Analysis of effector and regulatory immune reactivity to nickel
Article first published online: 3 SEP 2004
Clinical & Experimental Allergy
Volume 34, Issue 9, pages 1458–1466, September 2004
How to Cite
Rustemeyer, T., Von Blomberg, B. M. E., Van Hoogstraten, I. M. W., Bruynzeel, D. P. and Scheper, R. J. (2004), Analysis of effector and regulatory immune reactivity to nickel. Clinical & Experimental Allergy, 34: 1458–1466. doi: 10.1111/j.1365-2222.2004.02045.x
- Issue published online: 3 SEP 2004
- Article first published online: 3 SEP 2004
- Submitted 15 September 2003; revised 03 February 2004; accepted 17 May 2004
- contact allergy;
- in vitro detection;
- lymphocyte proliferation test;
- patch test;
Background Diagnostic patch testing in allergic contact dermatitis faces the risk of boosting existing hypersensitivities or active sensitization. Risk-free and reliable in vitro assays using peripheral blood are, therefore, wanted.
Objectives Here, we studied new approaches for in vitro monitoring of nickel-specific effector ad regulatory cell functions in allergic patients and potentially tolerized individuals.
Methods Lymphocyte proliferation assays were carried out with the allergen and additional IL-12/IL-7 or IL-4/IL-7 cytokine supplements. Release of IFN-γ and IL-5 were assessed as measures for type-1 and type-2 effector T cell function, respectively, and IL-10 and TGF-β1 to monitor possible regulatory T cell function reflecting immunological tolerance. After optimization of in vitro cut-off values, potency of these parameters was evaluated as compared with conventional nickel patch testing.
Results One hundred and fifty six outpatients were included in this study, 74 of whom presenting with a positive history of nickel allergy. Nickel-sulphate patch test results showed positive reactions in 43 patients, of whom 40 had a positive history (test sensitivity 54%; specificity 96%; overall accuracy 76%). Proliferation tests without cytokine supplementation showed an accuracy of 68%, which was further improved by supplementing IL-4/IL-7 (82%). IFN-γ and IL-5 cytokine production, as revealed in IL-12/IL-7 and IL-4/IL-7 supplemented cultures, respectively, showed accuracies of 70% and 83%. As to the production of putatively immunoregulatory cytokines, IL-10 was most informative, with highest production rates in nickel-skin test negative individuals with long-lasting mucosal metal contact preceding skin piercing.

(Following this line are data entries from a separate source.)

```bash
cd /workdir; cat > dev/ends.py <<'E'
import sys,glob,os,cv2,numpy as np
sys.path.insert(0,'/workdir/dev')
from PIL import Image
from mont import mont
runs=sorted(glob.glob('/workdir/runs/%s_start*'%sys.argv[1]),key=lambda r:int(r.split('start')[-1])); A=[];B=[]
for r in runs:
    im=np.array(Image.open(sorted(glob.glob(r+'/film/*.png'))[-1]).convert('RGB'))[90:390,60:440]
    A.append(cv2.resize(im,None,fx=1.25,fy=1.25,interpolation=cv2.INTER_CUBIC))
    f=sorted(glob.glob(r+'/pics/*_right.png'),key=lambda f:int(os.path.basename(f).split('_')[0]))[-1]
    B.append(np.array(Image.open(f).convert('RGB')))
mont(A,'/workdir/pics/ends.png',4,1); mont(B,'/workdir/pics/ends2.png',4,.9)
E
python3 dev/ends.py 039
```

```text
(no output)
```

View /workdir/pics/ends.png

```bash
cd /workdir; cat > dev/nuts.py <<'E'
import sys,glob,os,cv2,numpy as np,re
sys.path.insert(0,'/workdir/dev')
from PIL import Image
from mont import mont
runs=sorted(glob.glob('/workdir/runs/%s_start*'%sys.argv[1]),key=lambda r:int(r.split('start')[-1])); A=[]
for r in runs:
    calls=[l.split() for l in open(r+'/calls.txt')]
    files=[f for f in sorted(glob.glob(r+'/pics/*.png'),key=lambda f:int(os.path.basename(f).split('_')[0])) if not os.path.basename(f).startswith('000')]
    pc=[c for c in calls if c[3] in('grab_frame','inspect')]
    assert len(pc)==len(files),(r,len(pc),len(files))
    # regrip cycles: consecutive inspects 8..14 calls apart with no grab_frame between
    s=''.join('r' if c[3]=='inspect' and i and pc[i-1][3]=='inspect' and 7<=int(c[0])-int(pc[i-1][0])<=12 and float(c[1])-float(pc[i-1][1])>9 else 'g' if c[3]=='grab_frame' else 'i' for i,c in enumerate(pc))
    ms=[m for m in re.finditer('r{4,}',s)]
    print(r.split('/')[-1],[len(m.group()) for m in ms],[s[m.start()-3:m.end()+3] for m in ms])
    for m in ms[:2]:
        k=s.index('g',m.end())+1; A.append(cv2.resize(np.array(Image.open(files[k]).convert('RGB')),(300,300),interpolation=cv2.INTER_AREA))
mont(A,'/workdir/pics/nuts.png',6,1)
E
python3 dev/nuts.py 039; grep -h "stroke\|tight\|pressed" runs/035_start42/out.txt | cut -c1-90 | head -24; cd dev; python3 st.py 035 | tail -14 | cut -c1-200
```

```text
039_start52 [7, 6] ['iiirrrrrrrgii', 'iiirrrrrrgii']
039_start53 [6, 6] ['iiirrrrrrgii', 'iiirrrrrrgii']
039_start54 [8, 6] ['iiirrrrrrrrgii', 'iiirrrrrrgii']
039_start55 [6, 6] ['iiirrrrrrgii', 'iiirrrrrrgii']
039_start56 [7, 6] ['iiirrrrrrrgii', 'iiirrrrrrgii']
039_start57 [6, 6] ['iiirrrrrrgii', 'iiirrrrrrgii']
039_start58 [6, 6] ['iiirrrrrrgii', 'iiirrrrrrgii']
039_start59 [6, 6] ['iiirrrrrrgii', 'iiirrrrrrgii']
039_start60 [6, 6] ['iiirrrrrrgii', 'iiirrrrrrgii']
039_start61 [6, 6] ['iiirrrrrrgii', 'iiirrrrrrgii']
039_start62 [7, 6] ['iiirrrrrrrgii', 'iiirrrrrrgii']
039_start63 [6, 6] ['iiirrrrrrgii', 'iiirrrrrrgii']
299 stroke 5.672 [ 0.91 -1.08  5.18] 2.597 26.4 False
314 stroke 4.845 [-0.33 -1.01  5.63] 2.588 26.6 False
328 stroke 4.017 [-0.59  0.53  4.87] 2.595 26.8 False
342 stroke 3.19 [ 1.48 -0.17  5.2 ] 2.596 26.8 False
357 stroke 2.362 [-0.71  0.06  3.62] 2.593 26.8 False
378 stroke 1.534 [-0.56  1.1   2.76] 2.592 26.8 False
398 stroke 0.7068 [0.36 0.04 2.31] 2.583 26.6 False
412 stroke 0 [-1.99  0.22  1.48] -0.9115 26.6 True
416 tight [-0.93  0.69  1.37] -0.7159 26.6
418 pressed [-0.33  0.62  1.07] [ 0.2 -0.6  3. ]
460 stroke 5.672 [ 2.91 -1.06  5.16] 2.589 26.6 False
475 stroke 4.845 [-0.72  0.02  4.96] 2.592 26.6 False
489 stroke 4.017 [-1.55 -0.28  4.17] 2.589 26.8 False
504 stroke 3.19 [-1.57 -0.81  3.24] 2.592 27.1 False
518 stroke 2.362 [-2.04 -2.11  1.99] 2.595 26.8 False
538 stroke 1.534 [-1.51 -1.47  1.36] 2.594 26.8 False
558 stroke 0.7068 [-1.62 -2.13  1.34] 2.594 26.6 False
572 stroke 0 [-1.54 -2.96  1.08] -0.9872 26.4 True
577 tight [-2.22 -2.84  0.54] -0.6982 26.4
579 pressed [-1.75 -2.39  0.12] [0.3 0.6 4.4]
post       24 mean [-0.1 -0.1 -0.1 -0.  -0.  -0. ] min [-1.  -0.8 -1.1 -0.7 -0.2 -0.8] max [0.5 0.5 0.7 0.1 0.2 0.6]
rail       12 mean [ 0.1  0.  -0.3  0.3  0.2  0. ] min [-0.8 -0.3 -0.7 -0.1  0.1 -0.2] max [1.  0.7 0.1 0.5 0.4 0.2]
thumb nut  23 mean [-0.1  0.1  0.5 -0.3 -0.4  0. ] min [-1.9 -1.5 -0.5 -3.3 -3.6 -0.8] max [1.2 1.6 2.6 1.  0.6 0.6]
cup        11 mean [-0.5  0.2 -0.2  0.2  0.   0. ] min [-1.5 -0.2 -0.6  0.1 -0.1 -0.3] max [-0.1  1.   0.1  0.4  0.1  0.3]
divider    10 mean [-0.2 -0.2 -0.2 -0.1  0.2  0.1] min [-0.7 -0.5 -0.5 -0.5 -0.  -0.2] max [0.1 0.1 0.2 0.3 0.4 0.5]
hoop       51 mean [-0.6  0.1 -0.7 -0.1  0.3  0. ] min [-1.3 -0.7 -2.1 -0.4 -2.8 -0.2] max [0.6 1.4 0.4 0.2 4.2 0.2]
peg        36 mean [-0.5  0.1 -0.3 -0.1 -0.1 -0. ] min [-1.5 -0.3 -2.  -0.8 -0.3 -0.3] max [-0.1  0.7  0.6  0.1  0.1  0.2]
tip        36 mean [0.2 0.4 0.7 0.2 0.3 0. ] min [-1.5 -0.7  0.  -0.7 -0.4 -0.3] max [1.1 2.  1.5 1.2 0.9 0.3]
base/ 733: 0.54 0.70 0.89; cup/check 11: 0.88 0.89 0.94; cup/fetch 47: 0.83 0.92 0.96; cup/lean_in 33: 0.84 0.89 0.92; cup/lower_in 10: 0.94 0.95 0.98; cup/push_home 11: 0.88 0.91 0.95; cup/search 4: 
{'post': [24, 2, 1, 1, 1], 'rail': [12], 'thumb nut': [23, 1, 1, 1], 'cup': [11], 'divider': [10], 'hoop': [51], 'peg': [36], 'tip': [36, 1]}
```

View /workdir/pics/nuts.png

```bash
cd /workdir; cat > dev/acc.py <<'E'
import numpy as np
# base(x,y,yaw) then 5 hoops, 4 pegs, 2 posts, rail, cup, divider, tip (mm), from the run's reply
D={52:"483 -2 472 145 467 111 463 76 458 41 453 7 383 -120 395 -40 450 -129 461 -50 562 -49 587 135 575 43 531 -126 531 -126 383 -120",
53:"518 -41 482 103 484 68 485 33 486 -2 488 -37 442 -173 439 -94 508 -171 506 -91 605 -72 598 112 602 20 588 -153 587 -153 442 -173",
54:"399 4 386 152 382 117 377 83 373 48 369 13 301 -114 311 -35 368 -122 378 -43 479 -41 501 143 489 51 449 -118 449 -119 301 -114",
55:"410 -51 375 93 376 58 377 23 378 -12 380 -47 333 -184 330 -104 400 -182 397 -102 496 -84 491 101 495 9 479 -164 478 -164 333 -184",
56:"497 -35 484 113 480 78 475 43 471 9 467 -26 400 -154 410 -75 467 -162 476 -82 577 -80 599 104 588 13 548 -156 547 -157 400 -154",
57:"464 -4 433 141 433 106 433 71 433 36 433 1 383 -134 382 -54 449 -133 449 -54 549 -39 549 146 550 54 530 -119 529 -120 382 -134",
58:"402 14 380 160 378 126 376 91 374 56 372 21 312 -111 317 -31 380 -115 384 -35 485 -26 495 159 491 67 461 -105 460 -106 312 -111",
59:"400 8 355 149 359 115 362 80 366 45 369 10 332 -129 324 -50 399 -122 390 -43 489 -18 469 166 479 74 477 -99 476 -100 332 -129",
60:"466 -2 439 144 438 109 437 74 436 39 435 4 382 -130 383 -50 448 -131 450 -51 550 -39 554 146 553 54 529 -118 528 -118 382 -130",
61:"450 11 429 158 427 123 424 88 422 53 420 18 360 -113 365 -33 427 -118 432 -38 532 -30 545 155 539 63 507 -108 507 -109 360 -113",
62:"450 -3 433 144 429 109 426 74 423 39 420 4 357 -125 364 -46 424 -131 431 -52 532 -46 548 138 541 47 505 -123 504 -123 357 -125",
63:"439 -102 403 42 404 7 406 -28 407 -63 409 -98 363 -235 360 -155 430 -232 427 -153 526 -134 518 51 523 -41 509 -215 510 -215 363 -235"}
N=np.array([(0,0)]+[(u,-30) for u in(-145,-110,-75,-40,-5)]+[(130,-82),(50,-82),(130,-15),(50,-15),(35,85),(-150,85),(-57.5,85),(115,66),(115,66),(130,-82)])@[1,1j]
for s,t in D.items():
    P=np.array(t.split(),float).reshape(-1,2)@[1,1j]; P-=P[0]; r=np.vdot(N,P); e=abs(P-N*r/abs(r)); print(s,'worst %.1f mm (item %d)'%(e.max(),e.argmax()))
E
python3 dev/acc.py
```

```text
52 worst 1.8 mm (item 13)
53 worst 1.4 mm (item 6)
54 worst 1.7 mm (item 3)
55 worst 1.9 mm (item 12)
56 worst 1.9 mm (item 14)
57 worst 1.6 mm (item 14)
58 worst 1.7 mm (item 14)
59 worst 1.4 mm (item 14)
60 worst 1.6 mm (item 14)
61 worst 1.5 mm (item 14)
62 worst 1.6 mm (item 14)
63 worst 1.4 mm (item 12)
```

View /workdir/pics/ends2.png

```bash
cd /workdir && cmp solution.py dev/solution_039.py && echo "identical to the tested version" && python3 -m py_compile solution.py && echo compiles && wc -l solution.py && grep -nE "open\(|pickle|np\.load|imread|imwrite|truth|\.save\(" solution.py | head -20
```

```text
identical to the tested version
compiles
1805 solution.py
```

Conclusions These results indicate that measuring both T cell proliferation and cytokine secretion profiles, in particular IL-5 release using IL-4/IL-7 supplemented medium, offers a promising improvement of the in vitro diagnostic options in monitoring nickel contact sensitization. Since oral nickel contact has been shown earlier to induce active tolerization, nickel-induced in vitro IL-10 production may help identify nickel-tolerized individuals.